AME: Leave as observed, but changing all the values of x1 to 0 (making all the values of x2 = 1) and then do the opposite (x1 = 1, x2 =0, you have to do this since it can't belong to two categories at the same time), and then take the average of the results (AME method) (Side comment: One thing I am not sure if it is the average between the difference in marginal effects when x1 = 0 and then 1, or if it is an average between the probabilities when x1 =0 and then 1, I used both, but probability I think it makes more sense to me)

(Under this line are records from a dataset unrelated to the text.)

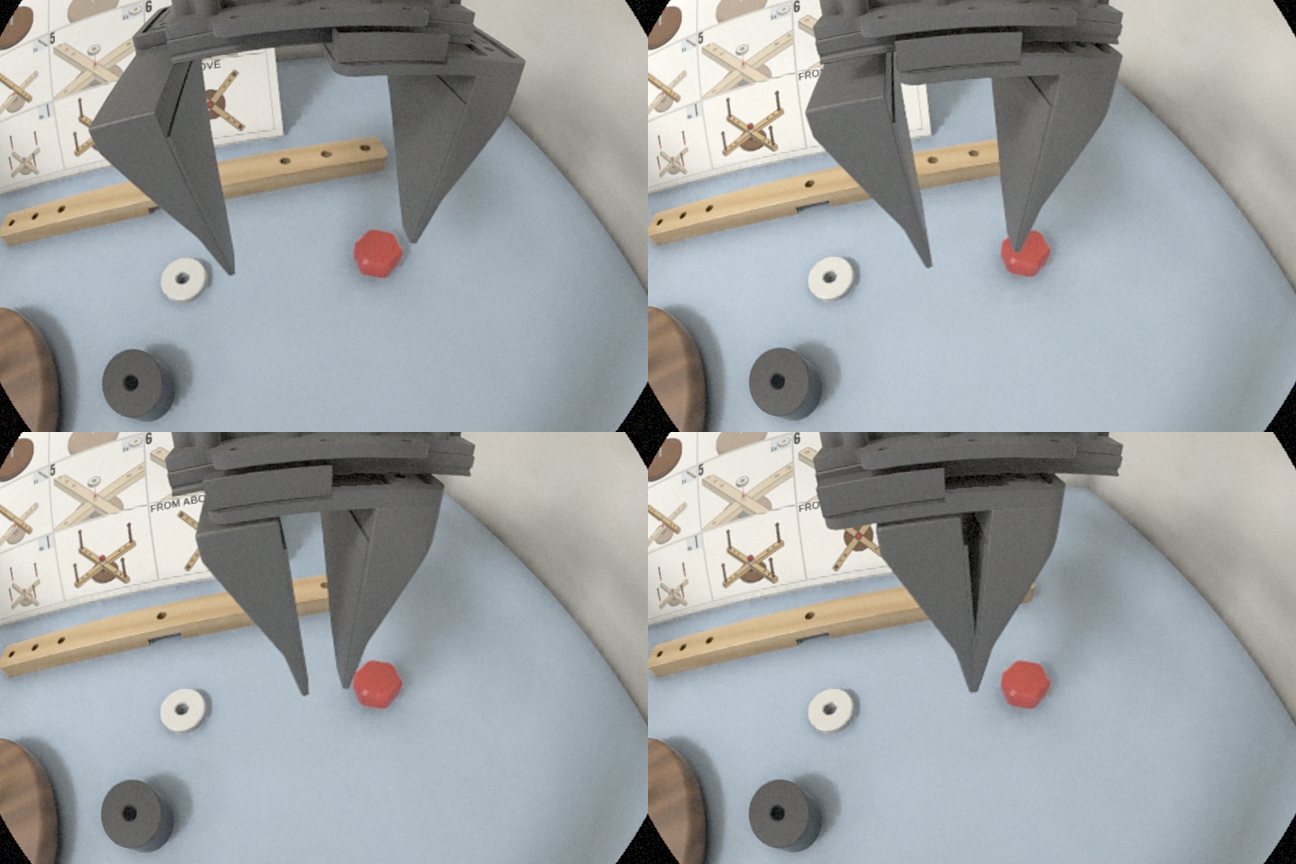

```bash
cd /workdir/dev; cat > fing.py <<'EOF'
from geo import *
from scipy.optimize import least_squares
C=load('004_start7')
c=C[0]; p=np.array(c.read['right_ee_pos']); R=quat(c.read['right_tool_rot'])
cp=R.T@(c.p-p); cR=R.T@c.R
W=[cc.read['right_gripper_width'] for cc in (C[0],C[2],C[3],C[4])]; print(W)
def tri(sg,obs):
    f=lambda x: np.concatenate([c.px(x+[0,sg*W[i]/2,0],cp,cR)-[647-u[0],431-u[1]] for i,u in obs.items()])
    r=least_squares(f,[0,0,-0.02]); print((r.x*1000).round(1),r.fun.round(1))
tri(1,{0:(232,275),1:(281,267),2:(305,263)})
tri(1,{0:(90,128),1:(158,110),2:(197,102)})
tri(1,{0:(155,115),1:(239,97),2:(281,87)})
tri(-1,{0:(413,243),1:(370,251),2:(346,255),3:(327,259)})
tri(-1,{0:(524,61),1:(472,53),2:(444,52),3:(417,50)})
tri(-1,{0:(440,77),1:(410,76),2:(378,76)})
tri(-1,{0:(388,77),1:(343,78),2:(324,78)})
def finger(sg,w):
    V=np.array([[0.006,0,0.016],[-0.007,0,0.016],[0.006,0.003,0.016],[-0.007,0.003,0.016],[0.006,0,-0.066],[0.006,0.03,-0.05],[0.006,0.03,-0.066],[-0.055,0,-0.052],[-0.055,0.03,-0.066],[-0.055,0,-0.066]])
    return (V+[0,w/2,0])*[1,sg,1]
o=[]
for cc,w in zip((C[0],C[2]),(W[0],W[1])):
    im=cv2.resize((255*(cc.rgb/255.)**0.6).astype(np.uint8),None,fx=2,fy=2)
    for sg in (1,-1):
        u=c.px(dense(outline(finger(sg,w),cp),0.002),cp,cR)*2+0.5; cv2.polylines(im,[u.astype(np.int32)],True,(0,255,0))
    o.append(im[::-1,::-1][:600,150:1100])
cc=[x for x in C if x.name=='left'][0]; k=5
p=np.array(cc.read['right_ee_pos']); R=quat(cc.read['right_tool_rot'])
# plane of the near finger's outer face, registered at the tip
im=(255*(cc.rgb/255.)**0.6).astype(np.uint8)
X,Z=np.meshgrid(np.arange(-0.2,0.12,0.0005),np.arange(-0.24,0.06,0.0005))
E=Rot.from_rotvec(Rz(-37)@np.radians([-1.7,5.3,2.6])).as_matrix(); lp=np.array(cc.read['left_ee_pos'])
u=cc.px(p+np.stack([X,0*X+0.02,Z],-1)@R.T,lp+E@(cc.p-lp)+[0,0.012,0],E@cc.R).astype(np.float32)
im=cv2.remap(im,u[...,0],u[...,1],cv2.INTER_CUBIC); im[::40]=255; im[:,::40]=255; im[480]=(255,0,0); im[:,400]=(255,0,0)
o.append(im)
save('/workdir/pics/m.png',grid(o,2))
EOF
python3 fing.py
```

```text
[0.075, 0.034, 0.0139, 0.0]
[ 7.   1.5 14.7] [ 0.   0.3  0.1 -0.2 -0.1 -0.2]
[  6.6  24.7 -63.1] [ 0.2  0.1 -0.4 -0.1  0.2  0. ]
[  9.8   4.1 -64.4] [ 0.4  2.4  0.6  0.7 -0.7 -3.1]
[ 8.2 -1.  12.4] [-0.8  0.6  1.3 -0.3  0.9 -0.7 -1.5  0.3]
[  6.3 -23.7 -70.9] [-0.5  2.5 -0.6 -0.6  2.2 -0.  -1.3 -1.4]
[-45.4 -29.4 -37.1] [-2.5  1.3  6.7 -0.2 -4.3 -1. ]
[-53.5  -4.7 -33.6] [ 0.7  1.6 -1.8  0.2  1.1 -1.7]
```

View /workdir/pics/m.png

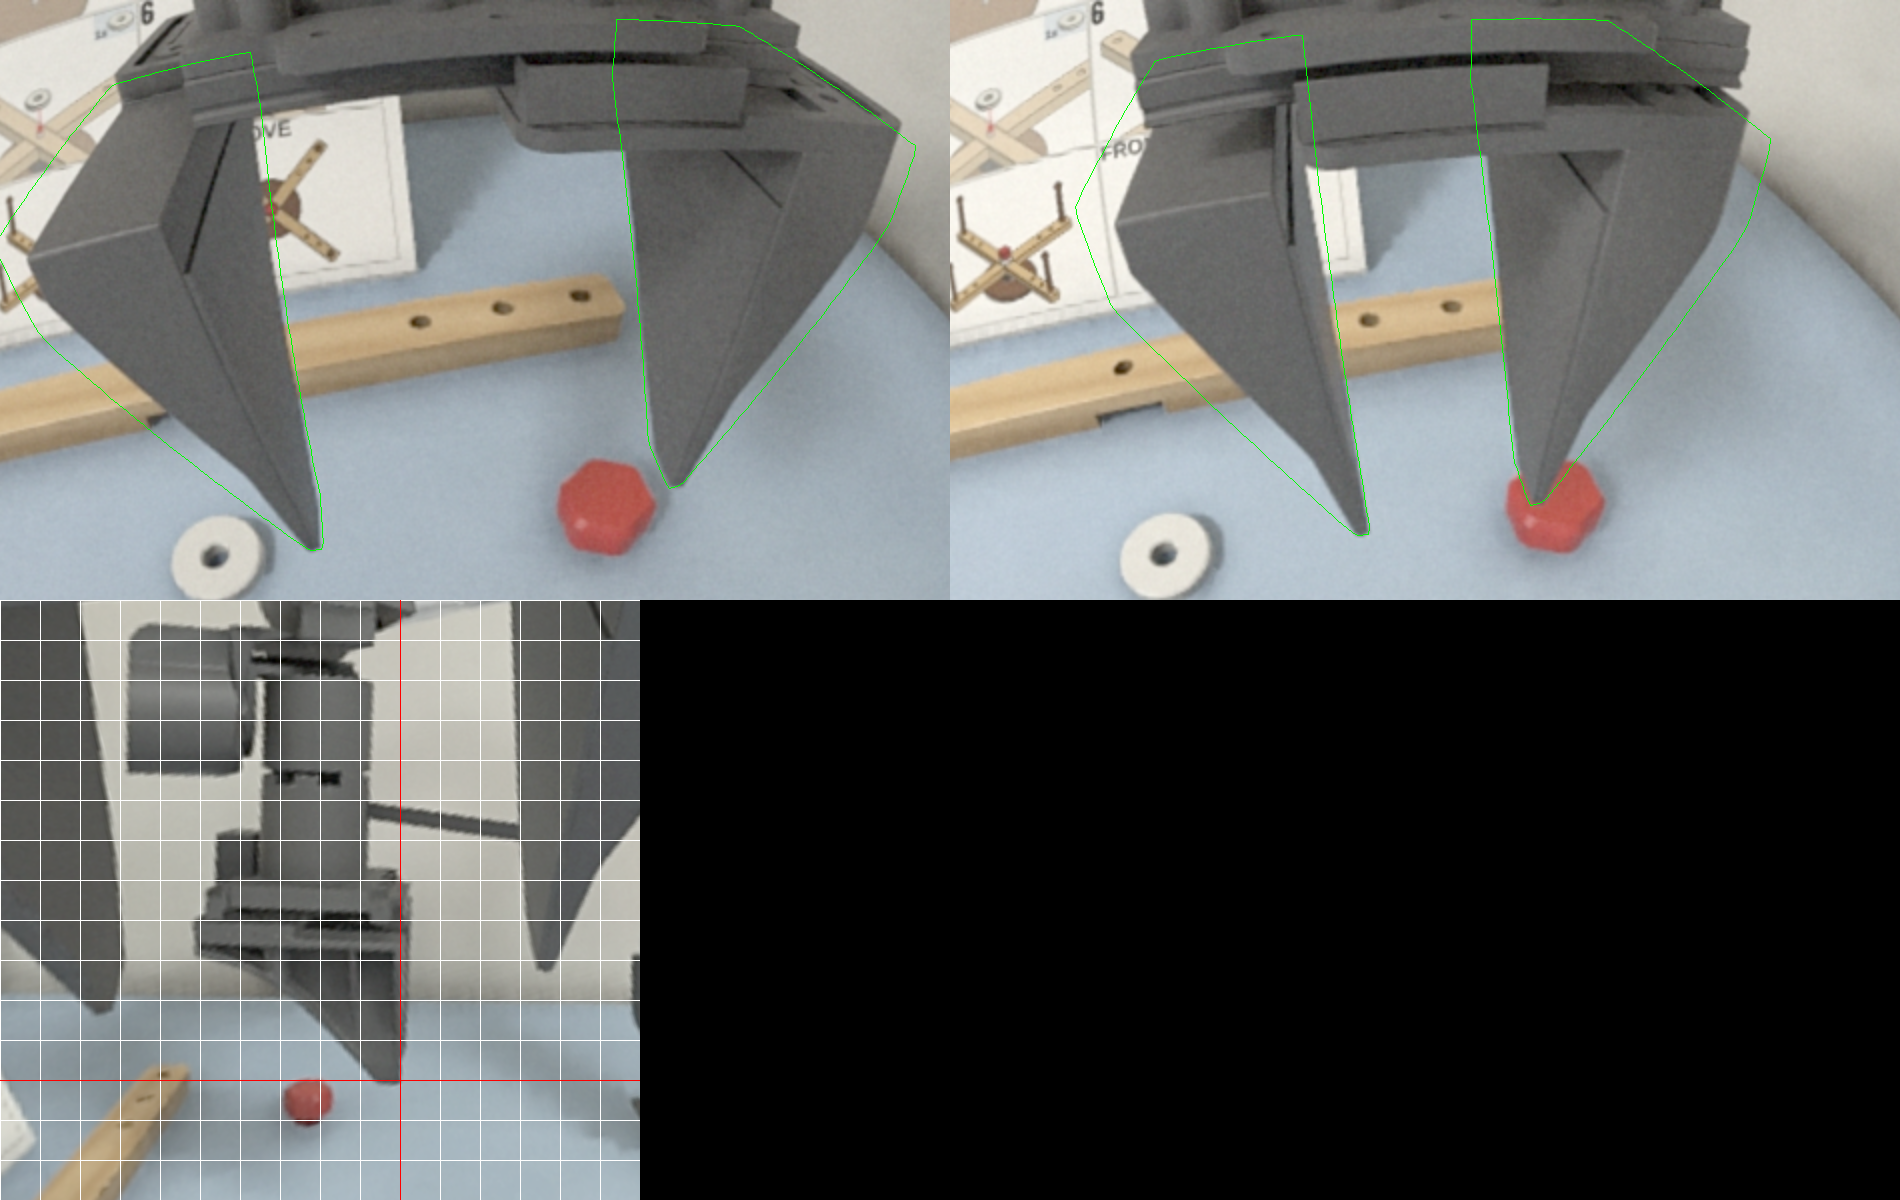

Now, if I try the 2nd approach I get very different results to what I originally got ( which were values between [0.0008 to 0.0495]), it gives me values between [0.0022 to 0.1207], which is a massive difference.

To summarise:
How can do a mathematical corroboration to get the same values I got initially ([0.0008 to 0.0495])?

How can I interpret these original values in the first place? Because if I take 0.0495, I am basically saying "if I increase x1 by 1-unit (from 0 to 1), I will have a 4.95% increase in probability of my event happening", the problems is that it doesn't consider that to make the 1-unit increase I need to, by default, decrease the other dummy variable (x2), so I will be doing something of a double-change in the variables or like a double marginal effect at the same time.